What has Sea of Thieves been a leader in since release? Exactly.
To say that MS had over hyped Starfield before they showed it, when they had barely even talked about it before hand (in typical Bethesda fashion), what can you even say to that. I guess even a quick splash screen is too much hype from MS. LOL
So we're going to forget about the roundtables? The developer diaries? Do those not count as building up hype?
And then you bring in Fable, a game that got a reveal trailer in 2020 that did nothing more than announce its existence. Also, a game that was actively still hiring for key positions after that CGI trailer was released. And now that is a problem because it didn't release less than two years later? That's a clown show level argument, nothing more can be said about that. Again, maybe the announcement was early, but let's be realistic the announcement was nothing more than letting the public know that Playground was making a Fable game, nothing more, nothing less.

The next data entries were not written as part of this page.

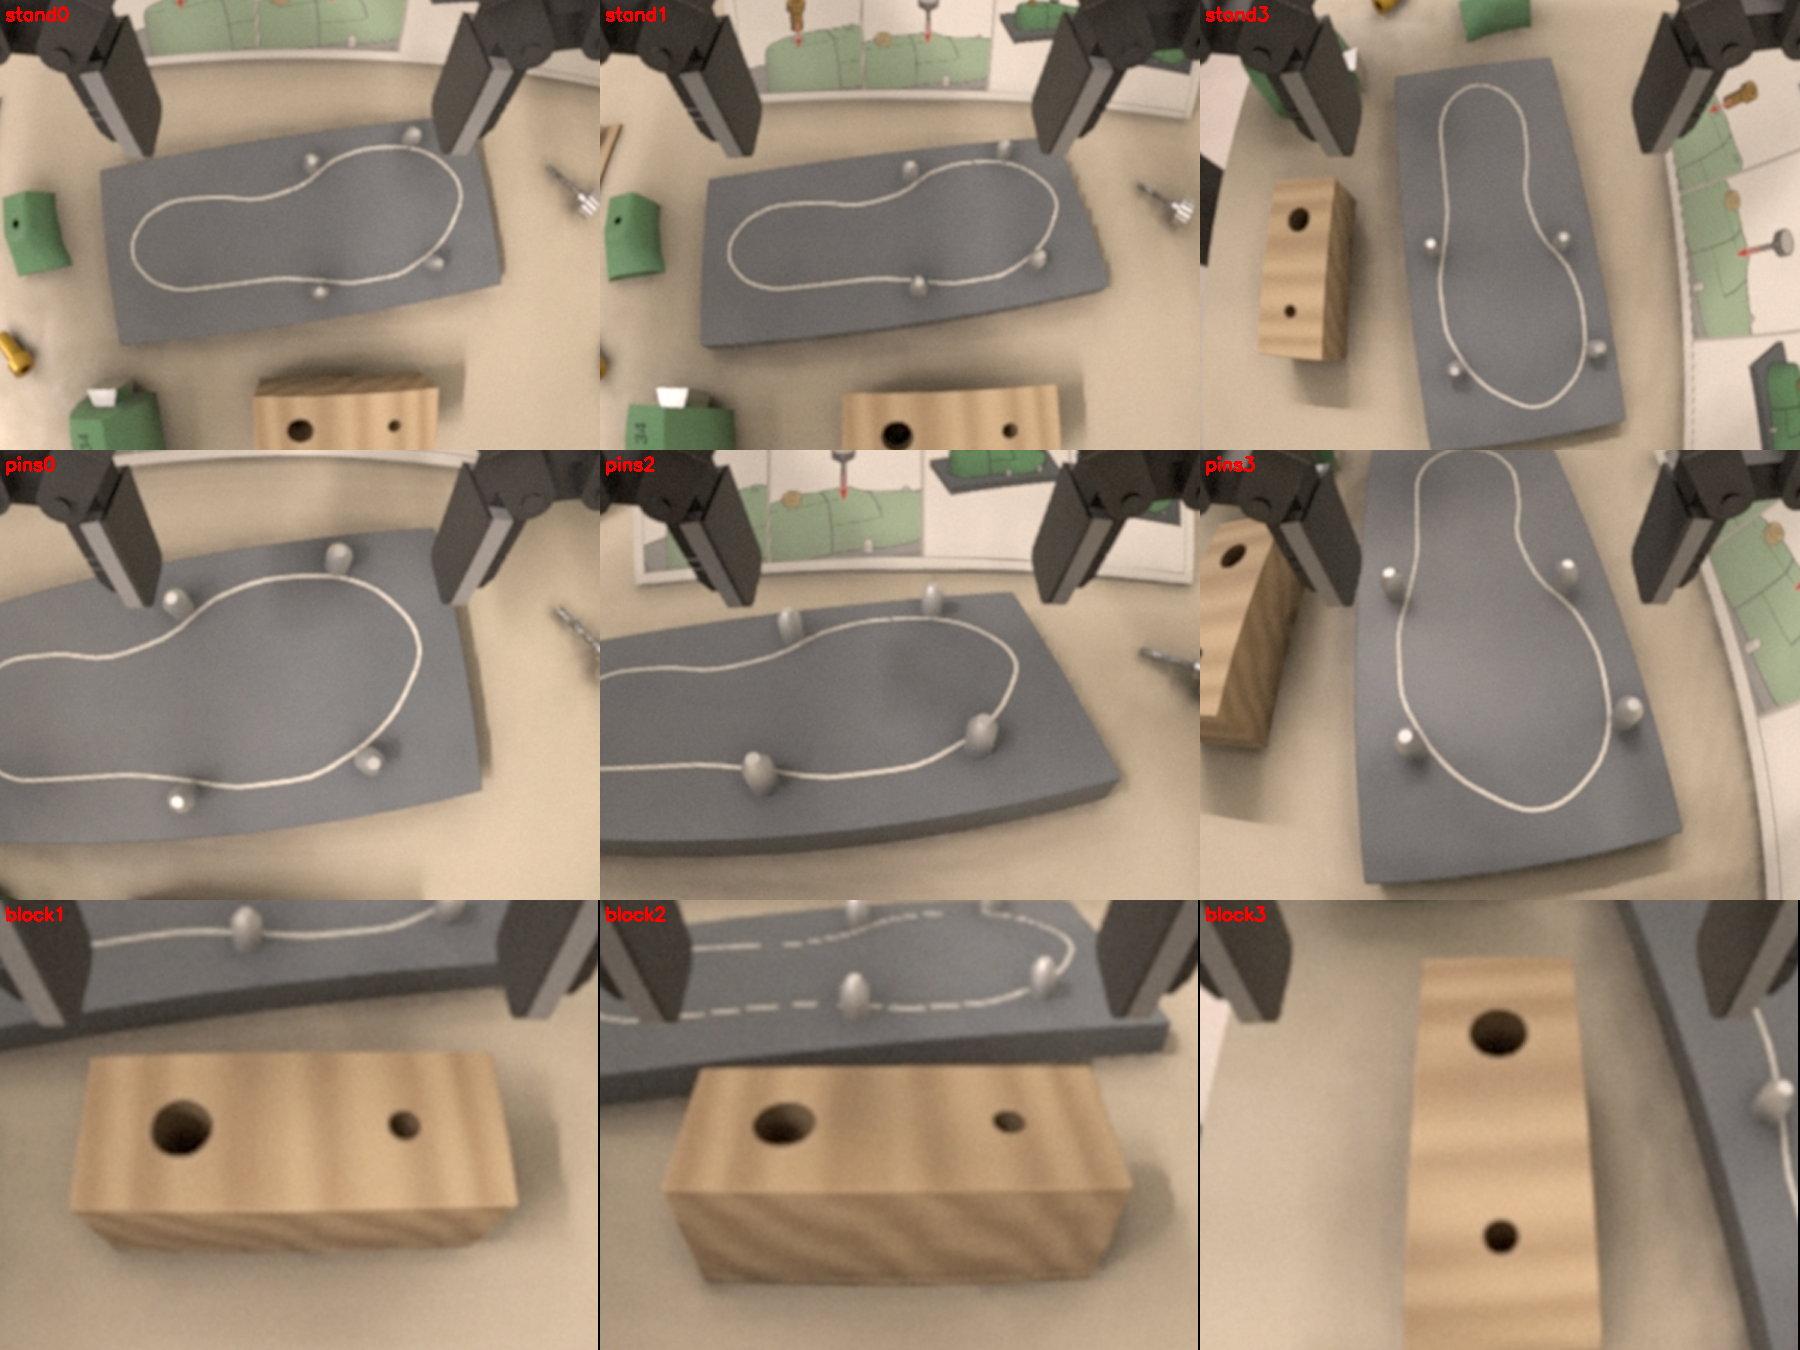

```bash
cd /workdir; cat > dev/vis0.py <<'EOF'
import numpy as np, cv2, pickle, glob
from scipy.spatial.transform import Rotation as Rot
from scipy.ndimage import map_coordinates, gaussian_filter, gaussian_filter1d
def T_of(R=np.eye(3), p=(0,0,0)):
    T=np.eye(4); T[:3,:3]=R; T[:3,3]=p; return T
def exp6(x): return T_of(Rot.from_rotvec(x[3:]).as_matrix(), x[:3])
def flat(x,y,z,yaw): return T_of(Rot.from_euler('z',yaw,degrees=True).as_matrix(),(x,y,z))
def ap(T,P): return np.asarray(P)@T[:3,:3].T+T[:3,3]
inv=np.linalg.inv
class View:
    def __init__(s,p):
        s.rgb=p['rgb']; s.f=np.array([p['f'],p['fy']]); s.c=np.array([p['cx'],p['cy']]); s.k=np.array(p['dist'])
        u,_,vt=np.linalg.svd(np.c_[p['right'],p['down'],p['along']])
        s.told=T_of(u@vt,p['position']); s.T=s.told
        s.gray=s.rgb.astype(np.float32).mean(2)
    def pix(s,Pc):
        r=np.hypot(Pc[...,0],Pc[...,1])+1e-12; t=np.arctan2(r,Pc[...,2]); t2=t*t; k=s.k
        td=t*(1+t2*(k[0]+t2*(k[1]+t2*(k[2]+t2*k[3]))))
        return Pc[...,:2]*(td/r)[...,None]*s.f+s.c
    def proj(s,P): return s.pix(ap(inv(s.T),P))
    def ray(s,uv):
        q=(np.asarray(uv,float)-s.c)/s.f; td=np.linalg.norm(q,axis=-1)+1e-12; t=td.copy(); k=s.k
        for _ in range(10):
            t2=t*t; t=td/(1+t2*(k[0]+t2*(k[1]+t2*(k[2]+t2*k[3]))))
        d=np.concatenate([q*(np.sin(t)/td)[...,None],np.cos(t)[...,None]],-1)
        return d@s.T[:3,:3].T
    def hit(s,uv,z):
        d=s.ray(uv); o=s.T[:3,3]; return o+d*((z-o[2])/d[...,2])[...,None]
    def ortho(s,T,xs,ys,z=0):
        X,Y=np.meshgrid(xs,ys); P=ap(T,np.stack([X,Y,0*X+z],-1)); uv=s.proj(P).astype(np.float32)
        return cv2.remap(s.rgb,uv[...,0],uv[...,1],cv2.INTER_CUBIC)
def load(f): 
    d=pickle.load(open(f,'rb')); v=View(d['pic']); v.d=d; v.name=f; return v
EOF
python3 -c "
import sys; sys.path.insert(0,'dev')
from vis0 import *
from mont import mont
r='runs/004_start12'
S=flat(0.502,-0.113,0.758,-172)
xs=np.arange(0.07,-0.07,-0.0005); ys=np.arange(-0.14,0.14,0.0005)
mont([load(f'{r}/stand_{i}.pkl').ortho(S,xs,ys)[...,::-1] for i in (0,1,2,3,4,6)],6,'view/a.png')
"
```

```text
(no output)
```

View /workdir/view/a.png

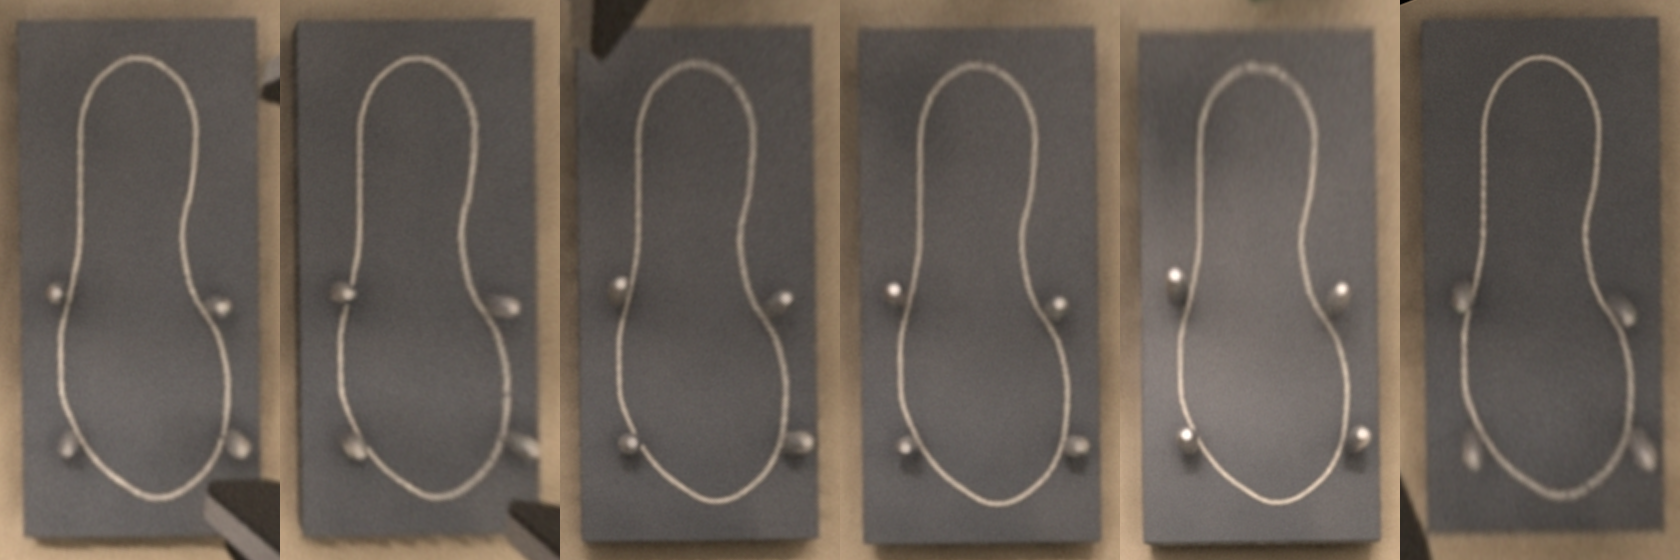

Then maybe they should've withheld announcing it too soon. MS already screwed up that May showcase earlier on by touting "gameplay" when there was very little if any actual gameplay there, certainly of anything running on a Series X. Then for their only actual gameplay at that June Showcase to be Halo Infinite, yeah, I think the fact practically everything else 1P-wise shown there was a CG trailer, left a sour taste in a lot of mouths.
If the Halo Infinite gameplay demo went off well, the abundance of CG trailers wouldn't have stood out. But it didn't, so they did. Too many games revealed too soon, that's my personal issue here.
Somehow you've built a narrative in your mind that makes it okay for Sony to take 5 or 6 years to release games but MS needs to push a much more aggressive schedule. MS did announce several projects much earlier on than Sony ever would, it's one thing to disagree with that choice. It's a completely different thing to complain about MS not releasing the finished games in the same time frame from these very early announcements as Sony typically would from their much later announcements.
Because Sony managed to begin improving their 1P output and exclusive games output in the late 2000s when Microsoft was cockblocking them from getting many of the big Western 3P exclusives and even preventing them from doing that for a lot of Japanese 3P games (tho in that case it was mostly thanks to 360 being wildly popular in the US & UK). Sony have earned the right to show CG trailers for big new games and take even 7 years to bring a game out such as the case with TLOU Part 2. Even then, though, they can overdo it sometimes; I think the time between them showing off Dreams and actually bringing it out was criminal. That was a mistake, hopefully they never reveal something so early ever again.
Microsoft...have not earned that right, that patience and leniency with most gamers yet. This doesn't have anything to do with games taking 5-6 years btw; for AAA that's expected. The problem is it became pretty evident during mid 2020 (before the Zenimax announcement) and early 2021 that MS still didn't do much in the way of securing any big 3P AAA exclusives (timed or full), and had a majority of new 1P AAA games not Halo/Gears/Forza in the over that wouldn't see release until 2022 or (as it turned out) even later.
Microsoft lapsed to the point of letting that gap create itself in their release schedule, when they didn't have to.